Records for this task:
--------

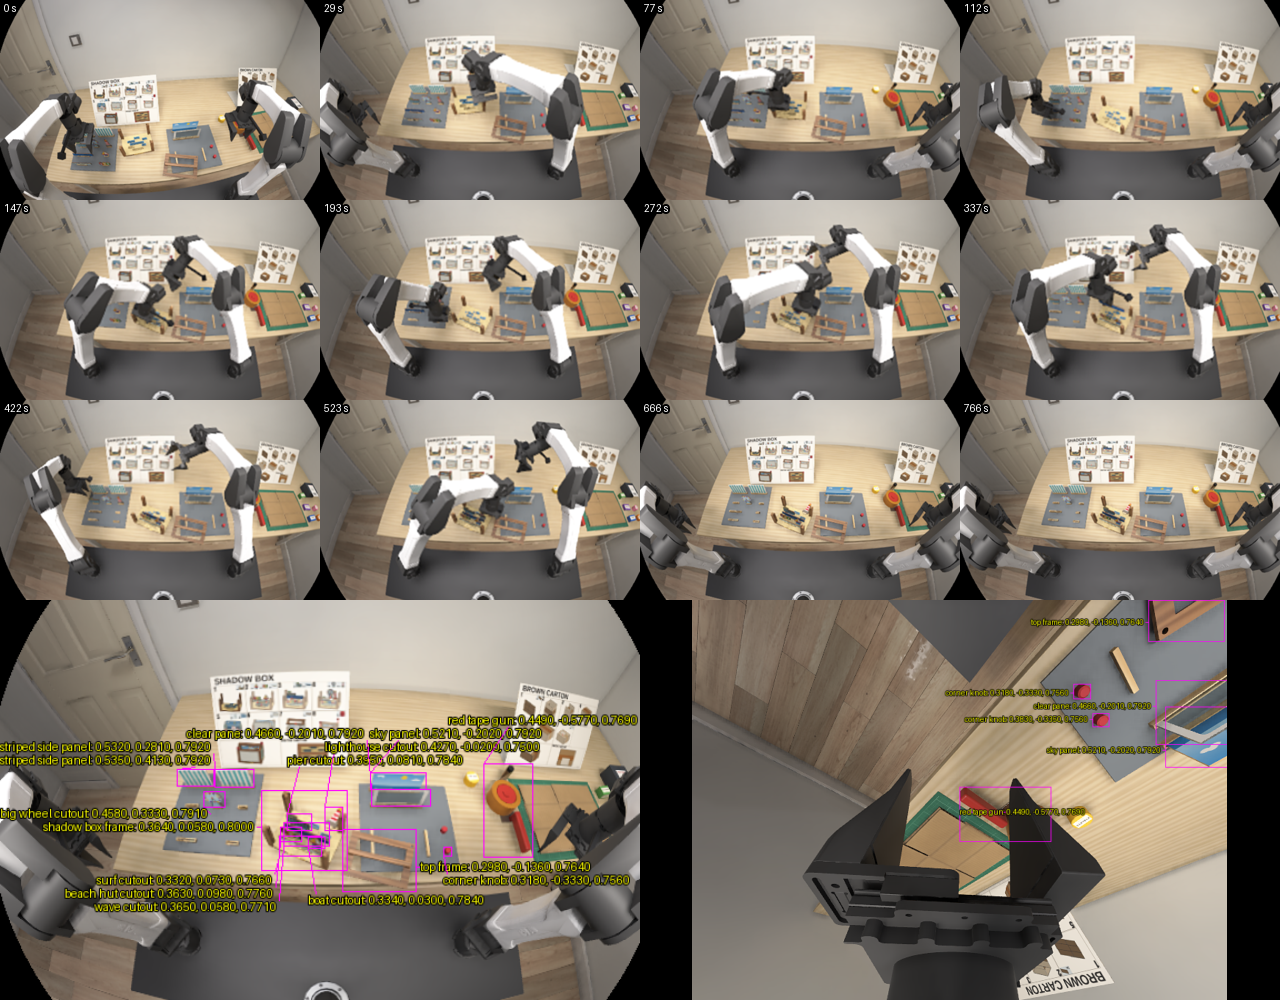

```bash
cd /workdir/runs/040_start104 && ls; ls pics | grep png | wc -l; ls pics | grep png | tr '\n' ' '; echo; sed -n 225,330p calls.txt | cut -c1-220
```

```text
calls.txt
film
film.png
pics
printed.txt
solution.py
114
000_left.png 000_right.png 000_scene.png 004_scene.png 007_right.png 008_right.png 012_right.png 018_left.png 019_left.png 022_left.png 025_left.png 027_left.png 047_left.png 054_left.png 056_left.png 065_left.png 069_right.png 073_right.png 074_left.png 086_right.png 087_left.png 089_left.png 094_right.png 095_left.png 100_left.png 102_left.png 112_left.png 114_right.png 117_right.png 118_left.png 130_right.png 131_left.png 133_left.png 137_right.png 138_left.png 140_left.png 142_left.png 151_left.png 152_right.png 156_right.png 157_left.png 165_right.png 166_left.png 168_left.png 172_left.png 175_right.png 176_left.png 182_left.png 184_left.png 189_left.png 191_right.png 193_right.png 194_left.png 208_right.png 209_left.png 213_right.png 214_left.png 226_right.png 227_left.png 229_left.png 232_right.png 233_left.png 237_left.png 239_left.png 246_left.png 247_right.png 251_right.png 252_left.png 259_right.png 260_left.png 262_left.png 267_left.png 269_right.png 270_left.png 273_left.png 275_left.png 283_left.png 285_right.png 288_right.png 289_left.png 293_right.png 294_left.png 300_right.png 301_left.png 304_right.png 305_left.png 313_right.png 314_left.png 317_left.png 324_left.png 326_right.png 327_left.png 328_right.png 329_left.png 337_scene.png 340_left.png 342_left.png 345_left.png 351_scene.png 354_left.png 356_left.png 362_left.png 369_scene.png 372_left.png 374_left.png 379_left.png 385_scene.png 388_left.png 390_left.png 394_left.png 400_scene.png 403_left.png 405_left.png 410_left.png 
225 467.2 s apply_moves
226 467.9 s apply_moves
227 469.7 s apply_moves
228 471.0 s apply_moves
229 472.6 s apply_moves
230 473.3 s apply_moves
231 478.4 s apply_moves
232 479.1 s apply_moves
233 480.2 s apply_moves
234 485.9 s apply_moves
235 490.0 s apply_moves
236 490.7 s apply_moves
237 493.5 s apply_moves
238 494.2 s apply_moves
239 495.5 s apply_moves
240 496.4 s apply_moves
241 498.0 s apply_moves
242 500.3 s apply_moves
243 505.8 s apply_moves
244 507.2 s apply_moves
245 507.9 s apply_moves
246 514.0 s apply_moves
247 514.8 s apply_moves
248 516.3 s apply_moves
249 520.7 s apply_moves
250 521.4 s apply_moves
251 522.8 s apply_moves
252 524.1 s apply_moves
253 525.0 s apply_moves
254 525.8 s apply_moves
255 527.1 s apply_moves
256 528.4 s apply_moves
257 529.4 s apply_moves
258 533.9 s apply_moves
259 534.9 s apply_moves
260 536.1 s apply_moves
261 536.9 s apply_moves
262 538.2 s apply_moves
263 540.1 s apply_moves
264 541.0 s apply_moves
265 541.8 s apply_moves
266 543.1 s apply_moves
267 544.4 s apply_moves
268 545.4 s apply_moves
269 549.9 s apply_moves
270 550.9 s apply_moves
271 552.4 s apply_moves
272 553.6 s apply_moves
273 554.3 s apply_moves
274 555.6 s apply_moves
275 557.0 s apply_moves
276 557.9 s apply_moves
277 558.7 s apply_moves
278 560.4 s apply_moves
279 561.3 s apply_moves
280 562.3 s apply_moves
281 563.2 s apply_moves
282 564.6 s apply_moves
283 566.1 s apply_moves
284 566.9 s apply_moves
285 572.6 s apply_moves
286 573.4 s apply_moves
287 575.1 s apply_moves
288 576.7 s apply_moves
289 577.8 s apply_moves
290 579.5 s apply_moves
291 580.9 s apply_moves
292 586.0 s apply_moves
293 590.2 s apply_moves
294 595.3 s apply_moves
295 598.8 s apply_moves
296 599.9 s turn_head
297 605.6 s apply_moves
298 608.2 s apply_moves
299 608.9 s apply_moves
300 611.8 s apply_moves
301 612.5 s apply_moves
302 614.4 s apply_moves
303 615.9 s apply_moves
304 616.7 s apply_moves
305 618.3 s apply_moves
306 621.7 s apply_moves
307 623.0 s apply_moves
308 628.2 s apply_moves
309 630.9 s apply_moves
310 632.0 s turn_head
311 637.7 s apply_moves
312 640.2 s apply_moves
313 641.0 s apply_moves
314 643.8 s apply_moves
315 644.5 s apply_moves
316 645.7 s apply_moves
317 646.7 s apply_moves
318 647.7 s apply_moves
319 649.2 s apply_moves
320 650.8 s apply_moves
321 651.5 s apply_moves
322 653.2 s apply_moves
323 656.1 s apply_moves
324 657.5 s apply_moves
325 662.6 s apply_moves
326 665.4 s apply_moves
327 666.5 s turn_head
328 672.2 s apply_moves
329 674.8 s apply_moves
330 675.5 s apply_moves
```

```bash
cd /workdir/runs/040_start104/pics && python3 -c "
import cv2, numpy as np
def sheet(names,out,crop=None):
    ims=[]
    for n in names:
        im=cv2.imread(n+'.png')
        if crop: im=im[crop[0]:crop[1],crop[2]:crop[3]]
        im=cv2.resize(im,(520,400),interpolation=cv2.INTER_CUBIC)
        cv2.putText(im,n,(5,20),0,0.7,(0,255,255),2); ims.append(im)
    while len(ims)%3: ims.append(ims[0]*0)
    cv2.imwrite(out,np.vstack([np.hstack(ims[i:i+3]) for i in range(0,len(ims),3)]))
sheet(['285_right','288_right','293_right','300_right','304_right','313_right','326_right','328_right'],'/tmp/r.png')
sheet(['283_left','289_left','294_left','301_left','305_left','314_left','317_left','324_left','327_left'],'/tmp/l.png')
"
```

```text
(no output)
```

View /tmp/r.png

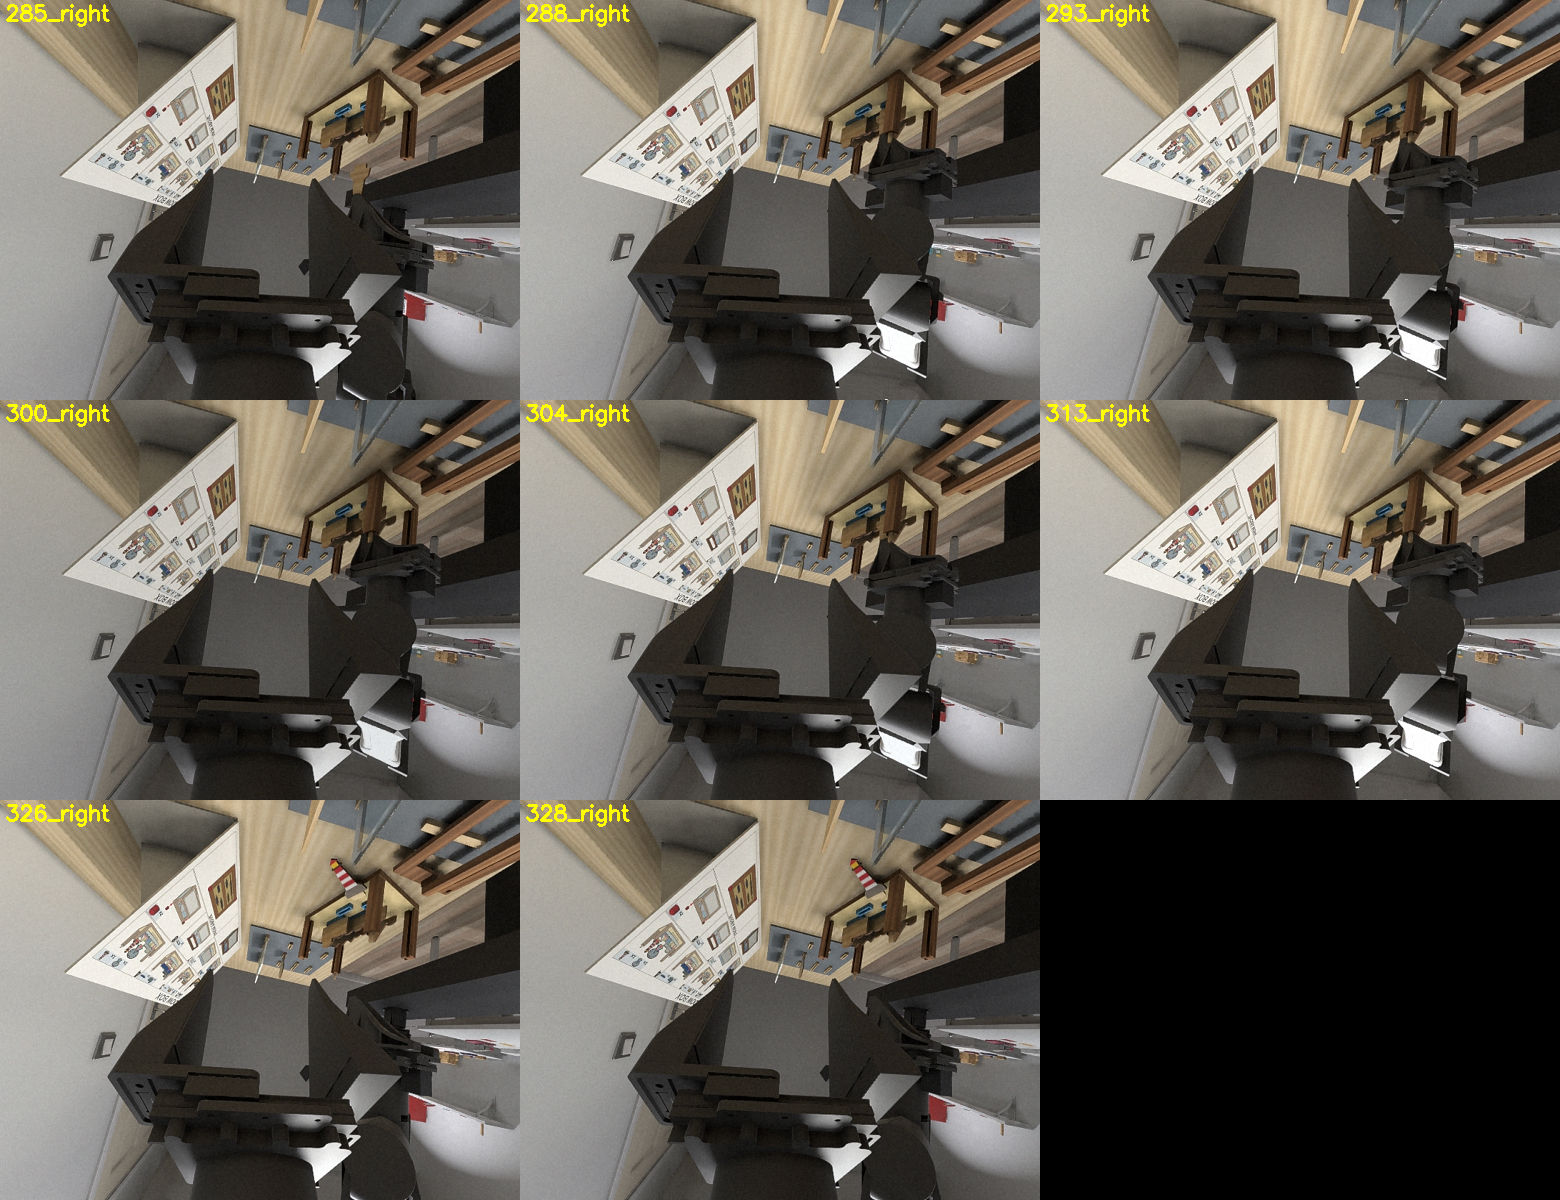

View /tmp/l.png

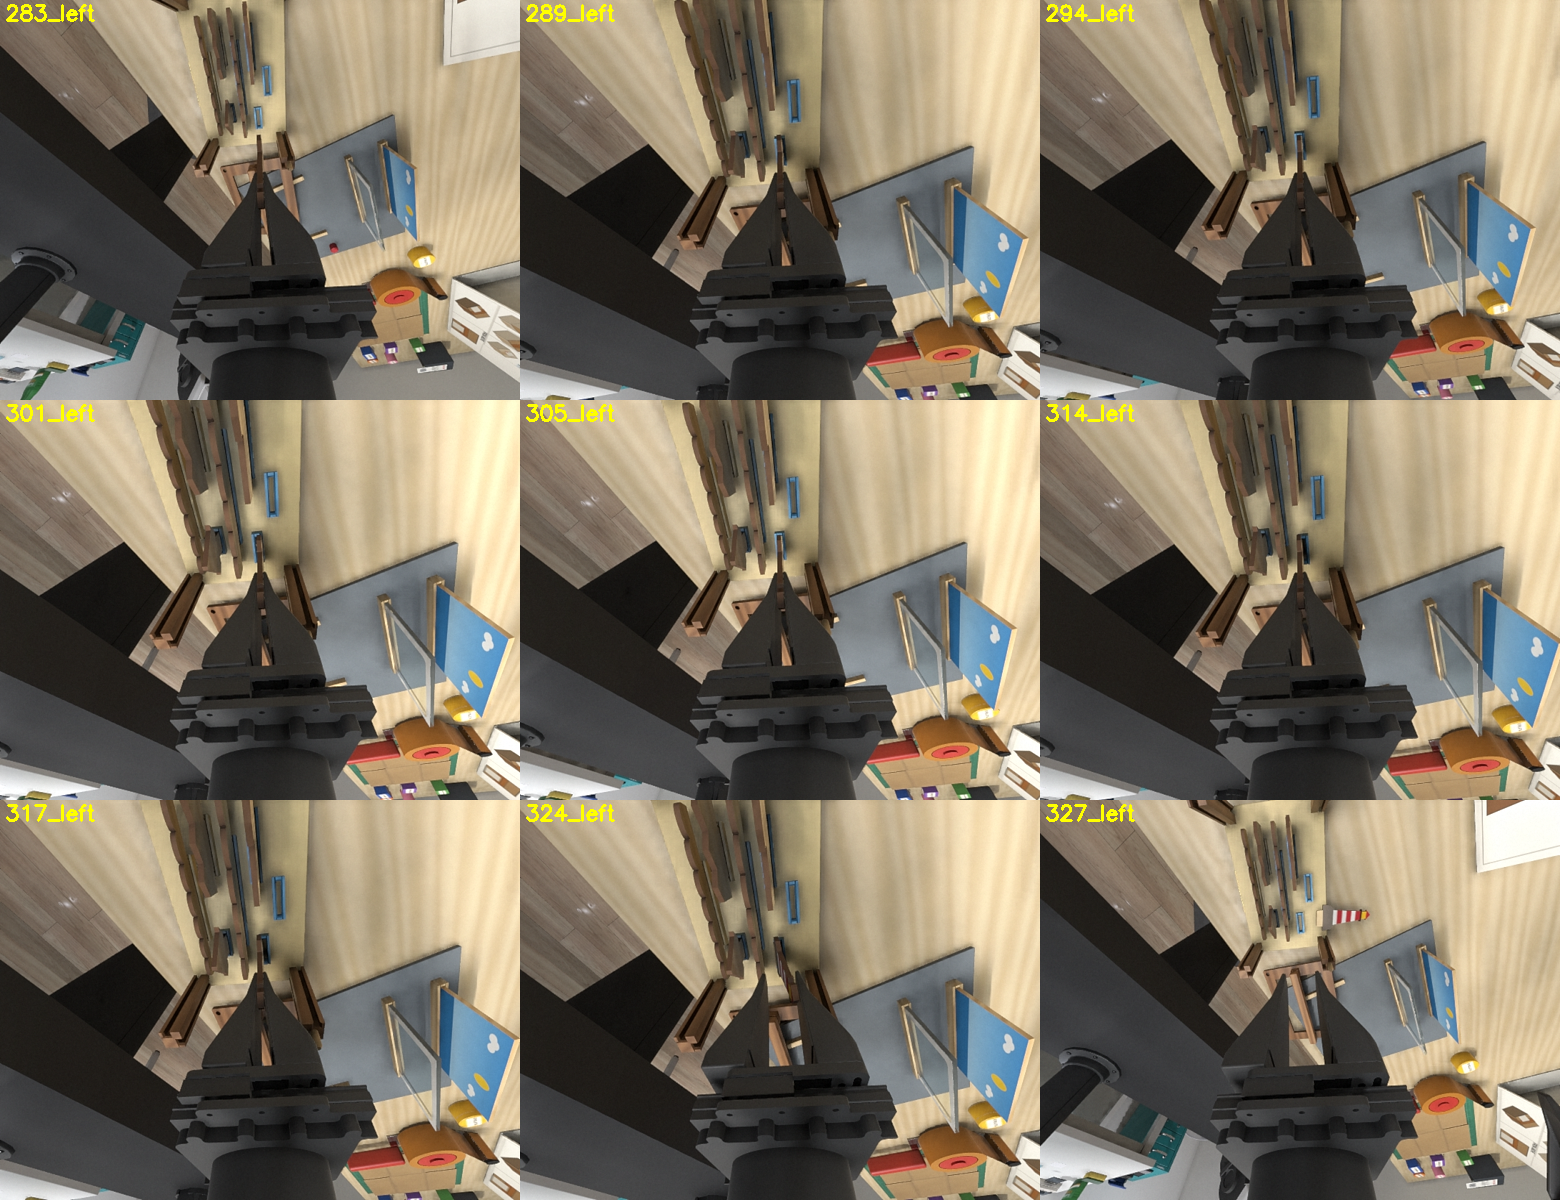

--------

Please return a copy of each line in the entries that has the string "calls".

cd /workdir/runs/040_start104 && ls; ls pics | grep png | wc -l; ls pics | grep png | tr '\n' ' '; echo; sed -n 225,330p calls.txt | cut -c1-220
calls.txt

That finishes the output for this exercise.